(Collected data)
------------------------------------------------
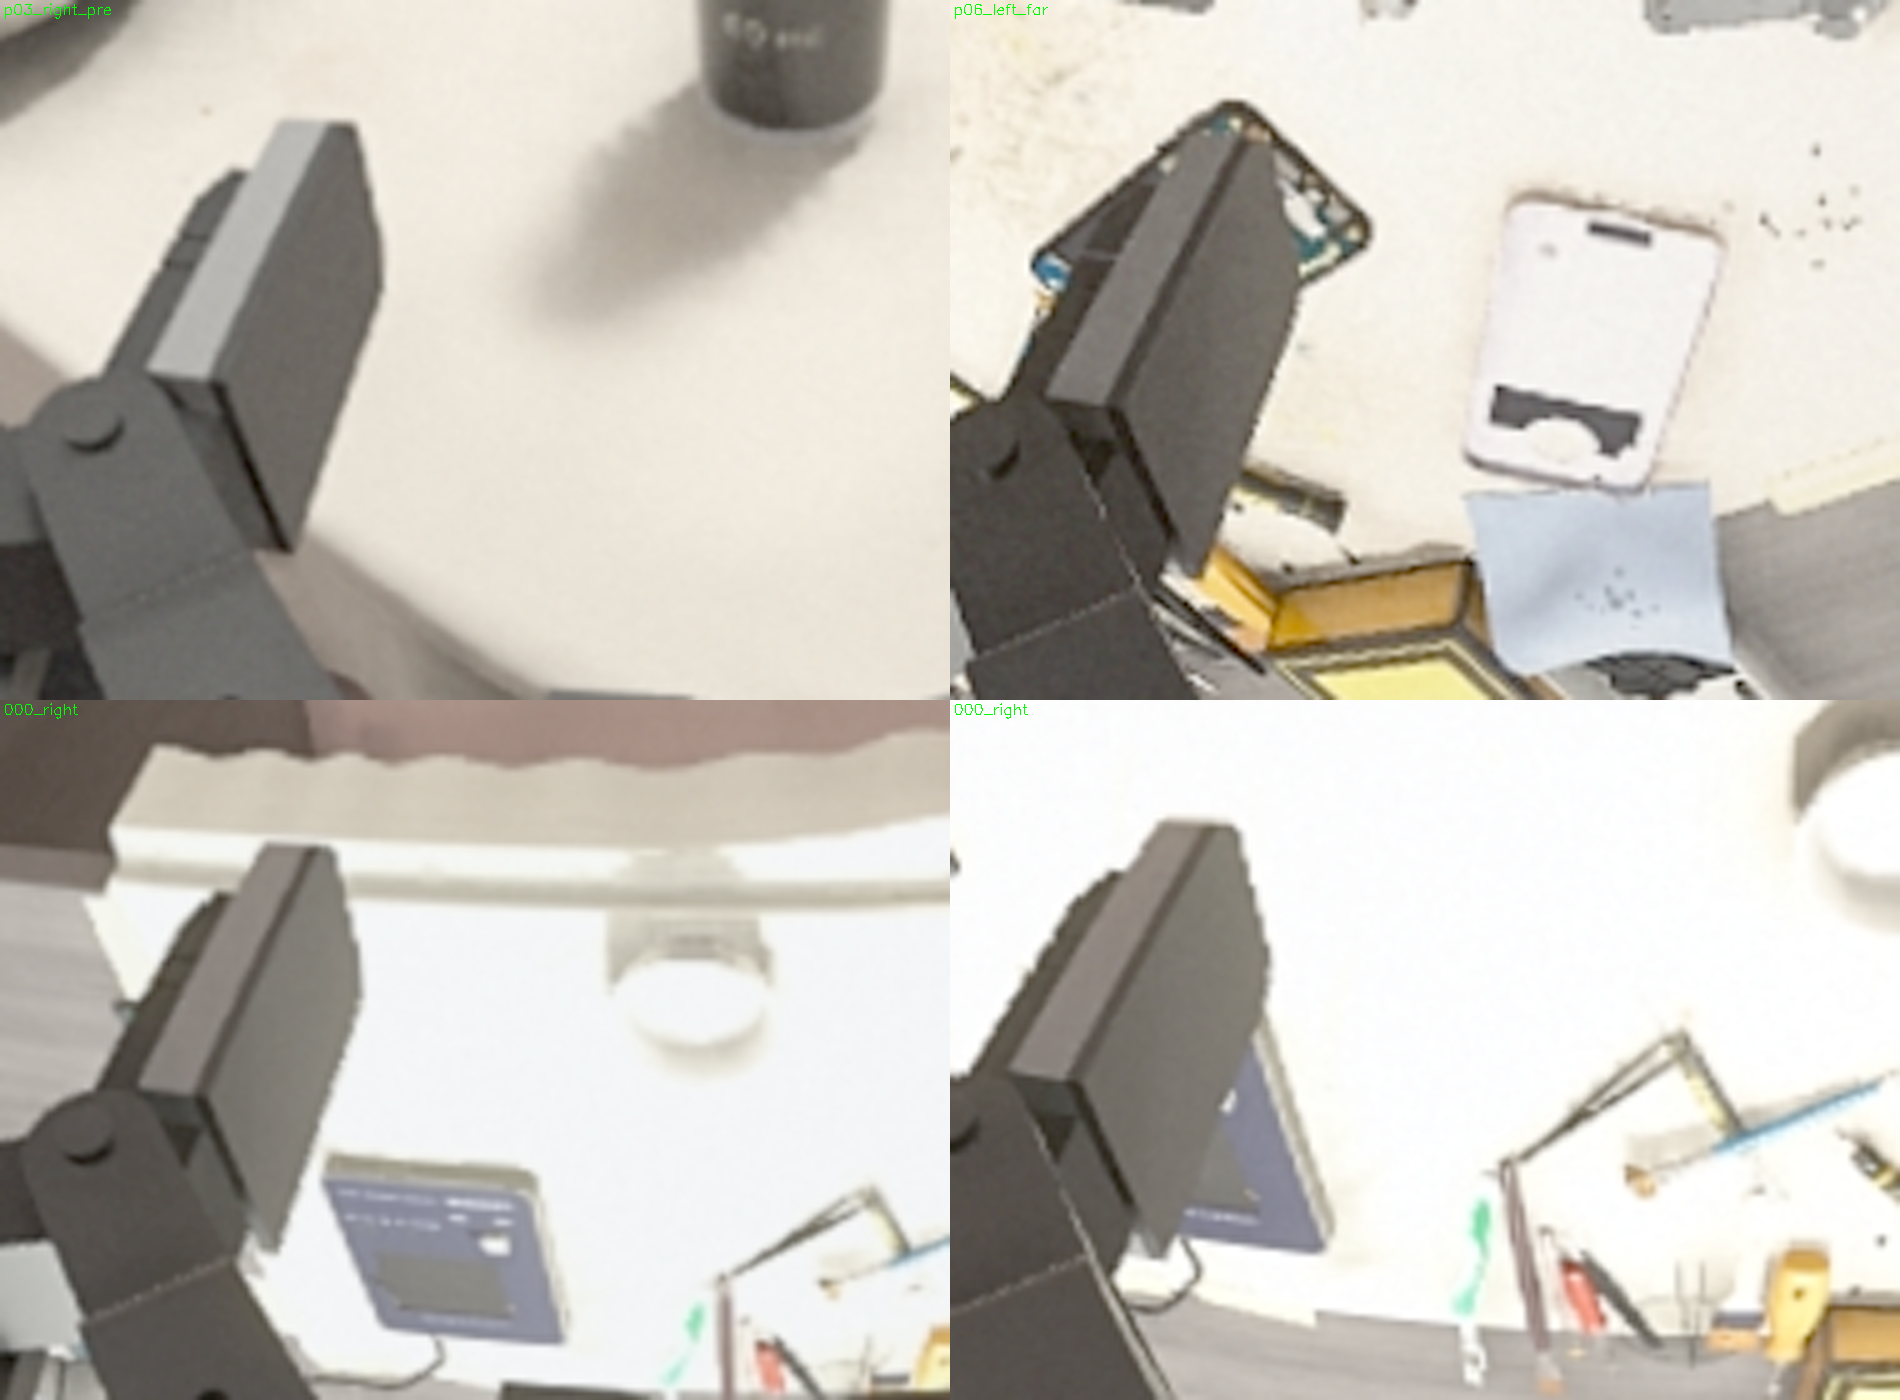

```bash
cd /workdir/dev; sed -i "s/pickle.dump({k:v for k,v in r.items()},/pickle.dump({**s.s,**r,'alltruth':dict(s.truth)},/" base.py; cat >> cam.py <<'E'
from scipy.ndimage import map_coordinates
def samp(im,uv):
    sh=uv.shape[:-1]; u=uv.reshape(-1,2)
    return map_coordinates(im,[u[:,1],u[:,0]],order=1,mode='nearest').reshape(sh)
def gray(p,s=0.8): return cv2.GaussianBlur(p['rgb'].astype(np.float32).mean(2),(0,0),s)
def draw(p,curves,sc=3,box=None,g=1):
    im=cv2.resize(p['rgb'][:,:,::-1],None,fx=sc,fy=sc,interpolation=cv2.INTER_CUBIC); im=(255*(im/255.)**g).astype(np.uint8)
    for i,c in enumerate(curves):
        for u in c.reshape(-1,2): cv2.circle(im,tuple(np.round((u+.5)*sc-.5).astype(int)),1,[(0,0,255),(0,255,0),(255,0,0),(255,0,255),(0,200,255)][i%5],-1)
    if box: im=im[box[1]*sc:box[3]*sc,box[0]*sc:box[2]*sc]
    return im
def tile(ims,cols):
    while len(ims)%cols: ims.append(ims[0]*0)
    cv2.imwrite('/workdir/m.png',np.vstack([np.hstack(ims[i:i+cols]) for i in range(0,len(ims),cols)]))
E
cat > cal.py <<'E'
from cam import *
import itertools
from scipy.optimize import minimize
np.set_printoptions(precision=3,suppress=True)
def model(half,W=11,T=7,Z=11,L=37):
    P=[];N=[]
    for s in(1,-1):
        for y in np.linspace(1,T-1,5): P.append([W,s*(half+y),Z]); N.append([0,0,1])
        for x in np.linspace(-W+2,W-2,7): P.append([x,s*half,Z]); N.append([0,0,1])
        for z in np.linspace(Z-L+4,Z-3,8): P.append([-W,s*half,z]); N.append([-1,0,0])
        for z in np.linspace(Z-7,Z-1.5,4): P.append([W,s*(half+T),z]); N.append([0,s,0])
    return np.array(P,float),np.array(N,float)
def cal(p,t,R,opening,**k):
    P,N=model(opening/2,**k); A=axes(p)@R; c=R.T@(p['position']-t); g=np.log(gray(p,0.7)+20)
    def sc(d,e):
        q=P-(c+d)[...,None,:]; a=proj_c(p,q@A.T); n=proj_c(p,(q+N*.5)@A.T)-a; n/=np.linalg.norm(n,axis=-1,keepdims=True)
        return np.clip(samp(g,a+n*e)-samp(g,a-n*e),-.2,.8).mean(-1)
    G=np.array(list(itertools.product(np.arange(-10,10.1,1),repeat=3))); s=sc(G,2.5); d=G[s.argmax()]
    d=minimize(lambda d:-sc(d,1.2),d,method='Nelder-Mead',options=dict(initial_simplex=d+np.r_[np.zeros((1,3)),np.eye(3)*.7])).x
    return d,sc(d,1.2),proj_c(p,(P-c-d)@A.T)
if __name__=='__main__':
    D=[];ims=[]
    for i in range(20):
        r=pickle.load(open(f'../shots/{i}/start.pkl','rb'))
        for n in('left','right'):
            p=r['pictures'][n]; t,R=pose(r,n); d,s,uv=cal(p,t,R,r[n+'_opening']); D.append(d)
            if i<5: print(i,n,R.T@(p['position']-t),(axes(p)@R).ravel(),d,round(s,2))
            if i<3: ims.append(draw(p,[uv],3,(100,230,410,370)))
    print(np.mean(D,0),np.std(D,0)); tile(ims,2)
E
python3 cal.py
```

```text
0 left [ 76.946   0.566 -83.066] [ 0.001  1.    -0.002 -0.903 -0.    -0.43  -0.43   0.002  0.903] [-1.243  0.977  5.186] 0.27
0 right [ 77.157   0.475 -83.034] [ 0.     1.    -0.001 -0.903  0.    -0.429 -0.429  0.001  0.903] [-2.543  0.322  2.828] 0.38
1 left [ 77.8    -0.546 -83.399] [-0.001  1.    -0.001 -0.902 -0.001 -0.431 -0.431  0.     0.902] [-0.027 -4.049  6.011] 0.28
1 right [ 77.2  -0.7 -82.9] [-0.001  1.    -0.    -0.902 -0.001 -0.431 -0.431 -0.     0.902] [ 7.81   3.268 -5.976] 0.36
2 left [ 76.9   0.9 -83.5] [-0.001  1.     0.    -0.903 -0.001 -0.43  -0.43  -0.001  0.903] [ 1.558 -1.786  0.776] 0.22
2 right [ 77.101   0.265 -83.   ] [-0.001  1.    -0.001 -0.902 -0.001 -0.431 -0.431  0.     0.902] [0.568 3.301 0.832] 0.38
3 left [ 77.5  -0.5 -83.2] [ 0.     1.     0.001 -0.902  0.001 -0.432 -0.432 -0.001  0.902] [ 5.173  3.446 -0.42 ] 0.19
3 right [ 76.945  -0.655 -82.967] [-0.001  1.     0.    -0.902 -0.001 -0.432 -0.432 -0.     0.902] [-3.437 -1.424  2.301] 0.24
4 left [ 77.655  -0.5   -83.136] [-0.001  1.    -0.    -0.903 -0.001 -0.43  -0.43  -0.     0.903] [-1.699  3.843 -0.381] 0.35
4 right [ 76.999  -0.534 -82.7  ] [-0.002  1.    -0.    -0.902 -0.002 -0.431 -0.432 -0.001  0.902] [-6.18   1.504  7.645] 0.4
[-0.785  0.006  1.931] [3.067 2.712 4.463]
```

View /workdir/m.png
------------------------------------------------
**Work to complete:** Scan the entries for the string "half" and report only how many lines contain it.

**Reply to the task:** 5